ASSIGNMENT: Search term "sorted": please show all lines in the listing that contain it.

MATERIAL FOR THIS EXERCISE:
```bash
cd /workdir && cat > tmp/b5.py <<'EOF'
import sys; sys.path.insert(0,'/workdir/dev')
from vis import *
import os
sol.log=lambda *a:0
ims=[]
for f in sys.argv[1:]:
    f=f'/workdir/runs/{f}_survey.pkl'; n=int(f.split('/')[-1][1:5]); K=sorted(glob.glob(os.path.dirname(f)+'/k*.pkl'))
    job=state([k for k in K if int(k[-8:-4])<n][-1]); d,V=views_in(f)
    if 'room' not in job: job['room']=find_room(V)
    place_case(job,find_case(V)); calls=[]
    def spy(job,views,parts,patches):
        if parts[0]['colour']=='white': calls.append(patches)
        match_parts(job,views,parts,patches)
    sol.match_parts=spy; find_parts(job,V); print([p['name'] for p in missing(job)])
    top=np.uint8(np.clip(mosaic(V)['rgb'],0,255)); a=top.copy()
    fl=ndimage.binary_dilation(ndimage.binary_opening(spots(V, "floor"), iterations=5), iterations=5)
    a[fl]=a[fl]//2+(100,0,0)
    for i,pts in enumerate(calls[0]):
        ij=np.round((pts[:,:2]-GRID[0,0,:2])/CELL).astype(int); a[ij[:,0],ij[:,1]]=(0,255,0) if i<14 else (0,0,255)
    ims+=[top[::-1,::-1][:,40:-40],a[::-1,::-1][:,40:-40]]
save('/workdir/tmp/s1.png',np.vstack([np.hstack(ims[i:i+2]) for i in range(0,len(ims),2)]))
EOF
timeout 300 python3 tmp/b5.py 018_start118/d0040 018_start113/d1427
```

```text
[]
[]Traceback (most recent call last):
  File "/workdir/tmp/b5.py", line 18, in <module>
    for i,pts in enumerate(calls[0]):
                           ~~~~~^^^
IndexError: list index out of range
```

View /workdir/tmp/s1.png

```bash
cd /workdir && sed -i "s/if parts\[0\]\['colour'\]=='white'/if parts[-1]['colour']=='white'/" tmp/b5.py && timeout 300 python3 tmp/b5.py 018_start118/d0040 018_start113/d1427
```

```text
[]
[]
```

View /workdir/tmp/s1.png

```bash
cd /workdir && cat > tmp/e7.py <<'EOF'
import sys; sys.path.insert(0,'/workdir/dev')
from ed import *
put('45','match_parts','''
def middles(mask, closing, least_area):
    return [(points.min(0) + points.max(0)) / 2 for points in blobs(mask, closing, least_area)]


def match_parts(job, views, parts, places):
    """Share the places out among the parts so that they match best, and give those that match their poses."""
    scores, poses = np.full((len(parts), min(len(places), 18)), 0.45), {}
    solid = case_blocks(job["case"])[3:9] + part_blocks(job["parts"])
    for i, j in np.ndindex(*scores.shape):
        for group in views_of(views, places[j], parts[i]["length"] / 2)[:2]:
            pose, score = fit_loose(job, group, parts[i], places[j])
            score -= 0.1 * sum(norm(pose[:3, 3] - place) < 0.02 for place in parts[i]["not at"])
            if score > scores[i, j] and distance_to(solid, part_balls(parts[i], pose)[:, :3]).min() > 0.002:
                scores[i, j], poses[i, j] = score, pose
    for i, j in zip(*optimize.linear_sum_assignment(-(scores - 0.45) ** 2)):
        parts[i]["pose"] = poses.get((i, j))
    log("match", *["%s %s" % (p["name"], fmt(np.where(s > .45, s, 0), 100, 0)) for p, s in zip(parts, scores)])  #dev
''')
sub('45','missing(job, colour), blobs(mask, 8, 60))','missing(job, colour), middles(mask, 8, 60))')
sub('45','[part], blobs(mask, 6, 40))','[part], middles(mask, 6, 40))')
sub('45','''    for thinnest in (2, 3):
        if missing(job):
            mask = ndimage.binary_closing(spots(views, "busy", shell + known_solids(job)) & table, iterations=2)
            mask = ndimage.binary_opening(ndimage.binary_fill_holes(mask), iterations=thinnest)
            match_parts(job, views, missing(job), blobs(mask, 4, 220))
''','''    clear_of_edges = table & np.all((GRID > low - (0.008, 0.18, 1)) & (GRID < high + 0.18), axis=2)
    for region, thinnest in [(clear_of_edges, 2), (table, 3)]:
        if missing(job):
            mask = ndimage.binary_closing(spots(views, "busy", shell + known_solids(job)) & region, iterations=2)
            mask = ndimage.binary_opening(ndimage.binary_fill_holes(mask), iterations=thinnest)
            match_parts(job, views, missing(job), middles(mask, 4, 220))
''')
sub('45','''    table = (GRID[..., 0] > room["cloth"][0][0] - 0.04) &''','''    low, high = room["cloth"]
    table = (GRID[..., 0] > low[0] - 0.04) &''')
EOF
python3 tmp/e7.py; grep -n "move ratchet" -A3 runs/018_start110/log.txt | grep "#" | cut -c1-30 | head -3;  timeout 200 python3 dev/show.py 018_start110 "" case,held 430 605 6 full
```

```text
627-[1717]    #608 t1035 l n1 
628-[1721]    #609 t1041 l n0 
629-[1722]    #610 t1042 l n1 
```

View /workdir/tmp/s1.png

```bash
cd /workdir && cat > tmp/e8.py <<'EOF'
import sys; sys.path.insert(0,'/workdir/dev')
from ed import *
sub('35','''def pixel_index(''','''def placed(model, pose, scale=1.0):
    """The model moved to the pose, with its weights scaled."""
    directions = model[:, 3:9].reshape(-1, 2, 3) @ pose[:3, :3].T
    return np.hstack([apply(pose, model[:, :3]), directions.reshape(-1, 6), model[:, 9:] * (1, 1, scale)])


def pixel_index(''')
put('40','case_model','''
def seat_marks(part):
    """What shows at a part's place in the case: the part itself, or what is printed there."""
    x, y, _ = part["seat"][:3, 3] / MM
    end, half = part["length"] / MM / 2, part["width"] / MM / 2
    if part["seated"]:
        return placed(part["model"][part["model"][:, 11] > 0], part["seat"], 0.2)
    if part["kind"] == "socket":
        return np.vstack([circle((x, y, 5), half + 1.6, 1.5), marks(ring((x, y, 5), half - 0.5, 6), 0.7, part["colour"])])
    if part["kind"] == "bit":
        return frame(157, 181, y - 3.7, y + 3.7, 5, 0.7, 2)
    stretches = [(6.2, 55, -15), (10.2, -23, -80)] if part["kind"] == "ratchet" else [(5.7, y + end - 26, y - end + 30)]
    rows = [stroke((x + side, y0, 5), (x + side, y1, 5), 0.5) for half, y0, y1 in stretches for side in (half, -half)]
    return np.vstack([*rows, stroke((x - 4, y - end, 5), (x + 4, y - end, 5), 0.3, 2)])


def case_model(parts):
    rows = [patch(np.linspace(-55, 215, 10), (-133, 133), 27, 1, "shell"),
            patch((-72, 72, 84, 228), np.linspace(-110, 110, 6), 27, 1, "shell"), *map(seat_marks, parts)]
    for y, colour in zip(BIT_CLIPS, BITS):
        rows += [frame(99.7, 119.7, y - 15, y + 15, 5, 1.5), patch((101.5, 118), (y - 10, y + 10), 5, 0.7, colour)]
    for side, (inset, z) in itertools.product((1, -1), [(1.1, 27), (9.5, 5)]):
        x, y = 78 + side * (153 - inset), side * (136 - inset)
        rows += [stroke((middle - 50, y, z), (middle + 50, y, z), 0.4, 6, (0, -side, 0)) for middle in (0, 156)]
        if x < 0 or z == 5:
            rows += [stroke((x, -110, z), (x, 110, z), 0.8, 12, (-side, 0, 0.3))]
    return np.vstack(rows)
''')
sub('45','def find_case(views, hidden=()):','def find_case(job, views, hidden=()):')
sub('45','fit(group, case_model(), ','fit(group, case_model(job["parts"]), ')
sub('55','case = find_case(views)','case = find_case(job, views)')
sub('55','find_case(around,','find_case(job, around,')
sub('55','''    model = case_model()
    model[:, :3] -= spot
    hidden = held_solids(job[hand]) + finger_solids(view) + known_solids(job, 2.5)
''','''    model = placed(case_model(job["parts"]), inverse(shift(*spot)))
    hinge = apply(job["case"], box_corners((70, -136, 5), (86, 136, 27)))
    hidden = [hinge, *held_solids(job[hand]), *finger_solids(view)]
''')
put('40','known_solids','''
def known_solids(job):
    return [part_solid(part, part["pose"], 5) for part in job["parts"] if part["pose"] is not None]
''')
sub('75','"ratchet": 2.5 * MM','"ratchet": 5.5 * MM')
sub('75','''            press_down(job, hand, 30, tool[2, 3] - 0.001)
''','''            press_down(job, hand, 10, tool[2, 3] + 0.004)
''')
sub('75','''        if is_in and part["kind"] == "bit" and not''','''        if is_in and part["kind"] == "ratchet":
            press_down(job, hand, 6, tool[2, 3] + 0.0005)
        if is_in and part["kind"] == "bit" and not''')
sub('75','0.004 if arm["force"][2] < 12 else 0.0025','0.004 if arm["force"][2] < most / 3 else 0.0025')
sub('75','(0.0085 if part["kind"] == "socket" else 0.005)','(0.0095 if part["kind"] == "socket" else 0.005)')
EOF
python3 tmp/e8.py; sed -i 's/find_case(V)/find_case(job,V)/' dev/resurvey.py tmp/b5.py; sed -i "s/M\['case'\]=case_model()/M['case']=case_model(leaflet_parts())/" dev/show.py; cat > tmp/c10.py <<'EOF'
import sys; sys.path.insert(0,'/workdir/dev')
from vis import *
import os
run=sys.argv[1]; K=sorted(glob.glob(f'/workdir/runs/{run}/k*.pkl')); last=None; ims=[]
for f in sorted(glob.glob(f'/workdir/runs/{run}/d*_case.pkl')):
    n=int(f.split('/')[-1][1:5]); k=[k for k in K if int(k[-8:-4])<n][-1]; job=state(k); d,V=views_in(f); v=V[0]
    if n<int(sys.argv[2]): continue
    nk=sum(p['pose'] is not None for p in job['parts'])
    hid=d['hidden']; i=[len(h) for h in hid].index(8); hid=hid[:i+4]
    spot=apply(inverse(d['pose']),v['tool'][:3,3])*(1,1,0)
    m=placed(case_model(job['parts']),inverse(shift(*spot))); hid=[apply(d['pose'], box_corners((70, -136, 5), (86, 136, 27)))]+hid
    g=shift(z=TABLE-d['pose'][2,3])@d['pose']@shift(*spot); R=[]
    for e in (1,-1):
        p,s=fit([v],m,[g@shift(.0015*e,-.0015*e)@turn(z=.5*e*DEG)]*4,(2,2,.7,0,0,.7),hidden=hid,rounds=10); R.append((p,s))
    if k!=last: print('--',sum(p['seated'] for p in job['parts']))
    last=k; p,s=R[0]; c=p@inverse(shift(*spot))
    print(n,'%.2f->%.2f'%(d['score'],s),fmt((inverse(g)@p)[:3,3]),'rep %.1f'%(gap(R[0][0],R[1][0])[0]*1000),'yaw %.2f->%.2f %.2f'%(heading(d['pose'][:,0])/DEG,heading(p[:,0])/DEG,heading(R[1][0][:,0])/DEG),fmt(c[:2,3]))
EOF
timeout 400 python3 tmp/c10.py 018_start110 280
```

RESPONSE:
    f=f'/workdir/runs/{f}_survey.pkl'; n=int(f.split('/')[-1][1:5]); K=sorted(glob.glob(os.path.dirname(f)+'/k*.pkl'))
run=sys.argv[1]; K=sorted(glob.glob(f'/workdir/runs/{run}/k*.pkl')); last=None; ims=[]
for f in sorted(glob.glob(f'/workdir/runs/{run}/d*_case.pkl')):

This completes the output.